Acabo de revisar el clima. Hace -3 grados centígrados, sensación térmica de -9. La calefacción reverbera tenuemente después de haber acusado su percusión estrambótica. Puedo escribir desde el comedor de este apartamento en Washington Heights, generoso en su tamaño. Pero escogí sentarme frente a las ventanas de la sala que dan a la calle por una razón: escribo desde Manhattan. Escribo desde Manhattan el día más frío que mi cuerpo ha experimentado en su vida. No me he bañado. Llevo dos tazas de café. Mi piel se acostumbra incluso a las telas nuevas que la visten. Escribo frente a las ventanas porque desde aquí puedo ver la ciudad. Detallo mis circunstancias para resaltar que escribo sumida a lo extraño y creo en el resultado de tal proceso porque las impresiones, desde la extrañeza, son consecutivas venidas al mundo. Así que estoy frente a estos edificios y dentro de uno de estos, constantes en mis andanzas de flâneuse de calles y libros. El término flâneur quizás resulte más familiar, se le reconoce en la literatura del siglo XIX de Balzac y Baudelaire. Hablo del caballero descrito con sombrero de copa y bastón, diestro para desentrañar los entramados sociales, económicos, artísticos y políticos de la ciudad modernizante. La mujer era considerada como ángel de la casa o prostituta. Era cosificada, excluida de toda participación de la sociedad burguesa capitalista. Tal reducción de los historiadores se contesta al revisar textos de mujeres escritoras de la época, quienes se dedicaban a publicar retratos de una mujer ambiciosa, que buscaba independencia económica, satisfacción sexual, voz política, y experimentar con el género. Este retrato, podría decirse en consonancia con la periodista Dana Goldstein, es el de la flâneuse, una alternativa femenina al tropo privilegio del hombre blanco.
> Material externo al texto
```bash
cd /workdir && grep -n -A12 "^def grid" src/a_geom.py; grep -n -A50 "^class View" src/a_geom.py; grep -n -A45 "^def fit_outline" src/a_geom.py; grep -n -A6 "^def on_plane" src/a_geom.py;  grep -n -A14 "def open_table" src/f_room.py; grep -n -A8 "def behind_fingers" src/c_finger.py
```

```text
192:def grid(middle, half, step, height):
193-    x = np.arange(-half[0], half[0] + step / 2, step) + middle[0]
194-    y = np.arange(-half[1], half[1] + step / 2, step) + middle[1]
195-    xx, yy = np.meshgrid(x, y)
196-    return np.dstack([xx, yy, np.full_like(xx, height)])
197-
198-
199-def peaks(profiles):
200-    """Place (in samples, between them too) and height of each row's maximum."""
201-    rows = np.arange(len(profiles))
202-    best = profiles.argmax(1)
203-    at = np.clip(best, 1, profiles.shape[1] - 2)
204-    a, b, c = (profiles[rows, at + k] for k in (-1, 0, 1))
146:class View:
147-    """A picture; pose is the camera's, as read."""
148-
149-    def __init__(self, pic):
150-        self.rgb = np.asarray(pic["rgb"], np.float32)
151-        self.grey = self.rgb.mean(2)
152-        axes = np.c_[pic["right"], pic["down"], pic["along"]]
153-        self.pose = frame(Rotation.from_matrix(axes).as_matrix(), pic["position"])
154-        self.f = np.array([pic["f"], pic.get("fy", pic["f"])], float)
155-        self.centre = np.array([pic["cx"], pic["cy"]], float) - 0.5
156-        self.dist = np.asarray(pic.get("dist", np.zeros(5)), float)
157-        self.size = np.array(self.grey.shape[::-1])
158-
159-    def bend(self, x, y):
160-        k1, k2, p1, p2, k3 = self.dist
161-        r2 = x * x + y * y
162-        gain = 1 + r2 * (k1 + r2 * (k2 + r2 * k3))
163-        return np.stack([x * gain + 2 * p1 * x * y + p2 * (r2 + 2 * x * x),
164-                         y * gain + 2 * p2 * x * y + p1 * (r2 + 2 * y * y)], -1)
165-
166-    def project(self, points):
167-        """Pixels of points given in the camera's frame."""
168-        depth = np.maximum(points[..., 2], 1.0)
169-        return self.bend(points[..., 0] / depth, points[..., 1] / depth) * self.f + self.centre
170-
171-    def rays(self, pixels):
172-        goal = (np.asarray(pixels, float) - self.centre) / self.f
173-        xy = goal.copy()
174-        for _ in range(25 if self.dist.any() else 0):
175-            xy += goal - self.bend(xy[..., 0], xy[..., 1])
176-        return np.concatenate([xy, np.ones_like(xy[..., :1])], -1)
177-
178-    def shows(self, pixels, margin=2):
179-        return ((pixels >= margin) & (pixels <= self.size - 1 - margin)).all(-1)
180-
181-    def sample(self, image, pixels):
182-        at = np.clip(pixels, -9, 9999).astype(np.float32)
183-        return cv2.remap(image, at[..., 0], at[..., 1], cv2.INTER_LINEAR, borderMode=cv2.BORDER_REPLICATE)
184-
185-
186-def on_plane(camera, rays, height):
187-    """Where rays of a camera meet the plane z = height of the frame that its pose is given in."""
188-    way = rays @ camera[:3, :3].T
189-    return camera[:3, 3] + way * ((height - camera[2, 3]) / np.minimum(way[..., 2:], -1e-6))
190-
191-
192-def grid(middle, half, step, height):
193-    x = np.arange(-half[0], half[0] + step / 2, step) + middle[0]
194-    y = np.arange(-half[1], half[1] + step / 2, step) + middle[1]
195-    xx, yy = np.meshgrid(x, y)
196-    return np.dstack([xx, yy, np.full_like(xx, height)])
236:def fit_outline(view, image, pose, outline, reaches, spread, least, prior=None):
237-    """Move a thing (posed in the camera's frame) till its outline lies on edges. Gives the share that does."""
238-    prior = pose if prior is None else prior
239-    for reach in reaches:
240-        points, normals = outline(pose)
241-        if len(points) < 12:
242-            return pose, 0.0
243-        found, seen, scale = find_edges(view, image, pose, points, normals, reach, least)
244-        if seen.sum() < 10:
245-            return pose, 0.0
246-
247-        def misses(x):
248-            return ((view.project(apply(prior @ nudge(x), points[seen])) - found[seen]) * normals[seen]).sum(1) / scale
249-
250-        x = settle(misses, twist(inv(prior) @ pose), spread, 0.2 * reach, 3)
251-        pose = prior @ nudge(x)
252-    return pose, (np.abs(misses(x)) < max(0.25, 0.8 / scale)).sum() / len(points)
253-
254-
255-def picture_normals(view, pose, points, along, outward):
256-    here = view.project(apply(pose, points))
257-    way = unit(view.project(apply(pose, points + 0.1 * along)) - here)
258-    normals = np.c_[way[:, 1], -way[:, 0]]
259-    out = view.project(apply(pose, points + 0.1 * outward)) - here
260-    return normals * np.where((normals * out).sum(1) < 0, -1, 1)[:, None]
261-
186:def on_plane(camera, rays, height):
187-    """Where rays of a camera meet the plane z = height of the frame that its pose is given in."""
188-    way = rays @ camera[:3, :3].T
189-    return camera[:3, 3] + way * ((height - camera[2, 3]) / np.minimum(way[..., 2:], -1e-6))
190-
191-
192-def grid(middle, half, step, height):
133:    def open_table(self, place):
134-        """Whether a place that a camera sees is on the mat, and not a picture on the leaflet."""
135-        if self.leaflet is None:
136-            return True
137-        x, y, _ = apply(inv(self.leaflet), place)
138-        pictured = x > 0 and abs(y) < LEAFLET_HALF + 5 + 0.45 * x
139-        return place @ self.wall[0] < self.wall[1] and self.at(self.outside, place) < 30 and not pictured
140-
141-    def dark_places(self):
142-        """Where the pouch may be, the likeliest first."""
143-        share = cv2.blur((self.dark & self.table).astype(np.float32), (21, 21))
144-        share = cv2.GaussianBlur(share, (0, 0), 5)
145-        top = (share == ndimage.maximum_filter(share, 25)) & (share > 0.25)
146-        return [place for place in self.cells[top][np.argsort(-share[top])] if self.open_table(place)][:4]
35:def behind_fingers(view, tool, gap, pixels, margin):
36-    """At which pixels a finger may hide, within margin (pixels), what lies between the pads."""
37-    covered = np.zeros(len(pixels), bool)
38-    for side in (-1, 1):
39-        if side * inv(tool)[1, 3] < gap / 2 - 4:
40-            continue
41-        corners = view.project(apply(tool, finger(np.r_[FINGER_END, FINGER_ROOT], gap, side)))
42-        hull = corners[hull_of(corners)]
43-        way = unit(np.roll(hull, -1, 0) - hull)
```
En esta ciudad me propuse encarnar una flâneuse, caminar todo lo que Venezuela, con su índice de delincuencia más alto del mundo, no me ha permitido. Cuando estuve en la Feria del Libro de Bogotá, este año, fui a visitar a una amiga en su casa. Era tarde. Me dijo, ponte la chaqueta que te voy a dar un regalo. Abrió la puerta y salimos a caminar. Me tomó de la mano a mitad de la calle. Quería darte esto que no tienes, caminar sin miedo y quizás sin rumbo. Me tomaba fotos con el celular. Ponte frente a esa casa. Sí, yo posaba como turista porque atravesar la noche era un paseo ajeno. Ahí pude avizorar mis caminatas en Nueva York, la promesa que mi imaginación estaba haciéndole a mis piernas. Vamos a perdernos. Recuperaremos el extravío que no hemos vivido. Abriremos Google Maps y veremos el trayecto con el ojo izquierdo tapado. (Seguían hablándole a mis piernas como cuando uno se reencuentra con un amigo perdido.) Sufro de un fuerte astigmatismo en el ojo derecho, de modo que solo miro con ese ojo cuando quiero contemplar algo desde el abstraccionismo. Mi ojo derecho es el ojo de la ilusión.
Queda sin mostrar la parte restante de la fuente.